University Institute for Diagnostic and Interventional Neuroradiology, University of Bern, Bern, Switzerland.
Department of Radiation Oncology, University of Bern, Bern, Switzerland.
Magn Reson Med. 2018 Dec;80(6):2339-2355. doi: 10.1002/mrm.27359. Epub 2018 Jun 12.
To improve the detection of peritumoral changes in GBM patients by exploring the relation between MRSI information and the distance to the solid tumor volume (STV) defined using structural MRI (sMRI).
Twenty-three MRSI studies (PRESS, TE 135 ms) acquired from different patients with untreated GBM were used in this study. For each MRSI examination, the STV was identified by segmenting the corresponding sMRI images using BraTumIA, an automatic segmentation method. The relation between different metabolite ratios and the distance to STV was analyzed. A regression forest was trained to predict the distance from each voxel to STV based on 14 metabolite ratios. Then, the trained model was used to determine the expected distance to tumor (EDT) for each voxel of the MRSI test data. EDT maps were compared against sMRI segmentation.

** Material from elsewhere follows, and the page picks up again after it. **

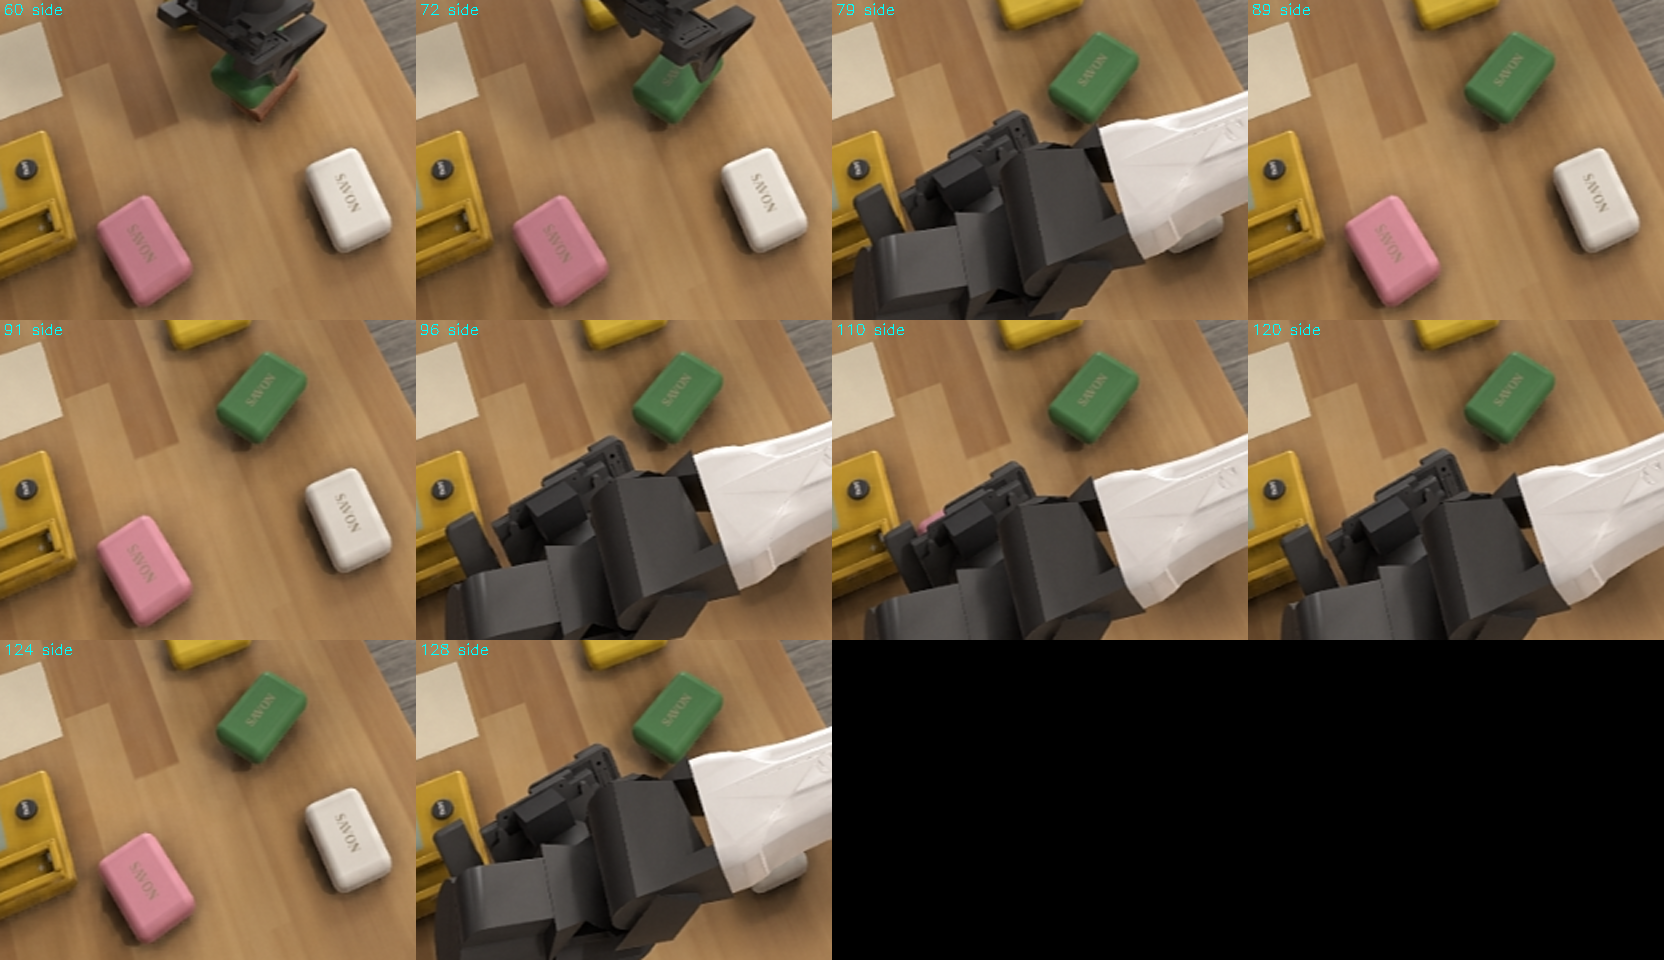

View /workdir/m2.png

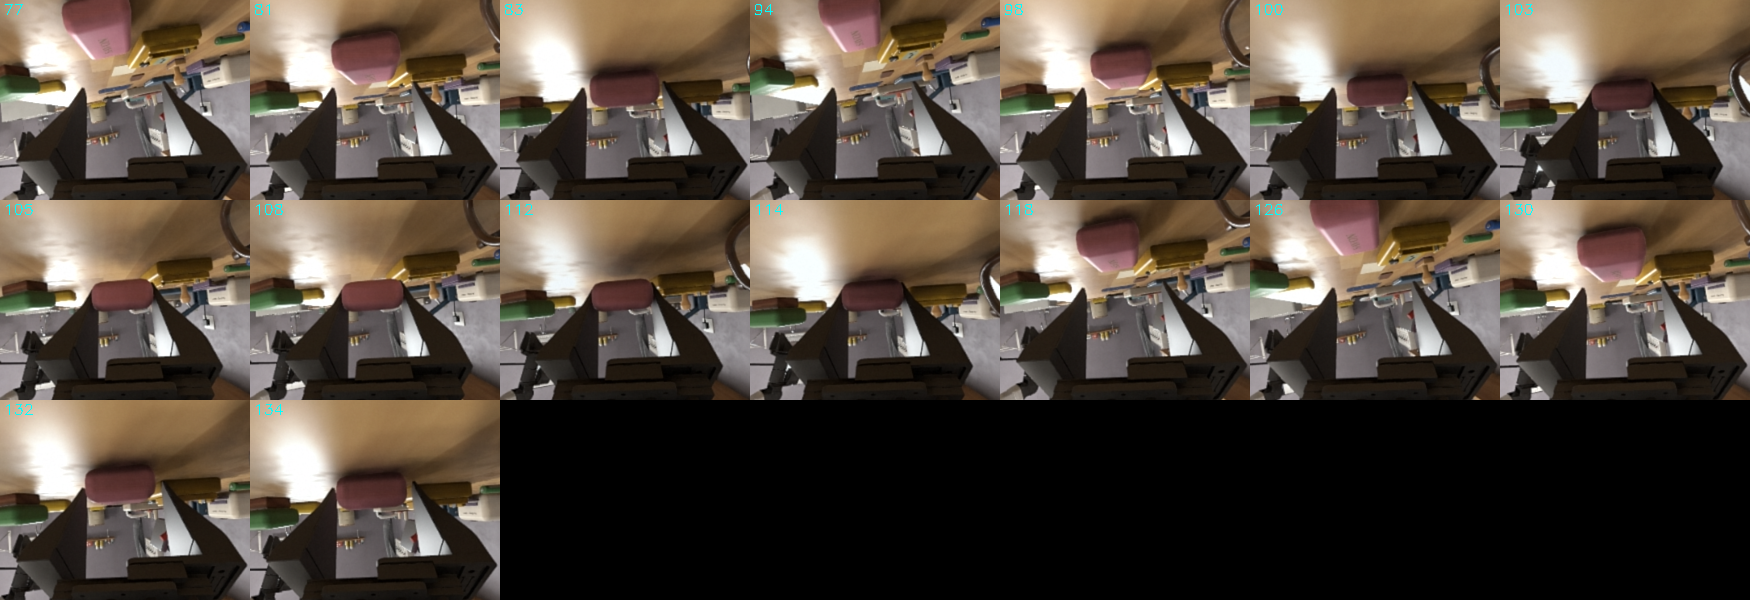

The features showing abnormal values at the longest distances to the tumor were: %NAA, Glx/NAA, Cho/NAA, and Cho/Cr. These four features were also the most important for the prediction of the distances to STV. Each EDT value was associated with a specific metabolic pattern, ranging from normal brain tissue to actively proliferating tumor and necrosis. Low EDT values were highly associated with malignant features such as elevated Cho/NAA and Cho/Cr.
The proposed method enables the automatic detection of metabolic patterns associated with different distances to the STV border and may assist tumor delineation of infiltrative brain tumors such as GBM.
通过探索磁共振波谱成像(MRSI)信息与基于结构磁共振成像(sMRI)的肿瘤实体体积(STV)之间的关系,提高胶质母细胞瘤(GBM)患者肿瘤周围变化的检测能力。
本研究使用了 23 项来自不同未经治疗的 GBM 患者的 MRSI 研究(PRESS,TE 135 ms)。对于每次 MRSI 检查,使用 BraTumIA 自动分割方法对相应的 sMRI 图像进行分割,以确定 STV。分析了不同代谢物比率与距离 STV 的关系。使用回归森林算法基于 14 种代谢物比率来训练预测每个体素距离 STV 的模型。然后,使用训练好的模型来确定 MRSI 测试数据中每个体素的预期肿瘤距离(EDT)。将 EDT 图与 sMRI 分割进行比较。
距离肿瘤最远的异常值特征包括:%NAA、Glx/NAA、Cho/NAA 和 Cho/Cr。这四个特征对于预测 STV 距离也非常重要。每个 EDT 值都与特定的代谢模式相关,从正常脑组织到活跃增殖的肿瘤和坏死。低 EDT 值与恶性特征高度相关,如升高的 Cho/NAA 和 Cho/Cr。
该方法能够自动检测与 STV 边界不同距离相关的代谢模式,有助于对胶质母细胞瘤等浸润性脑肿瘤进行肿瘤勾画。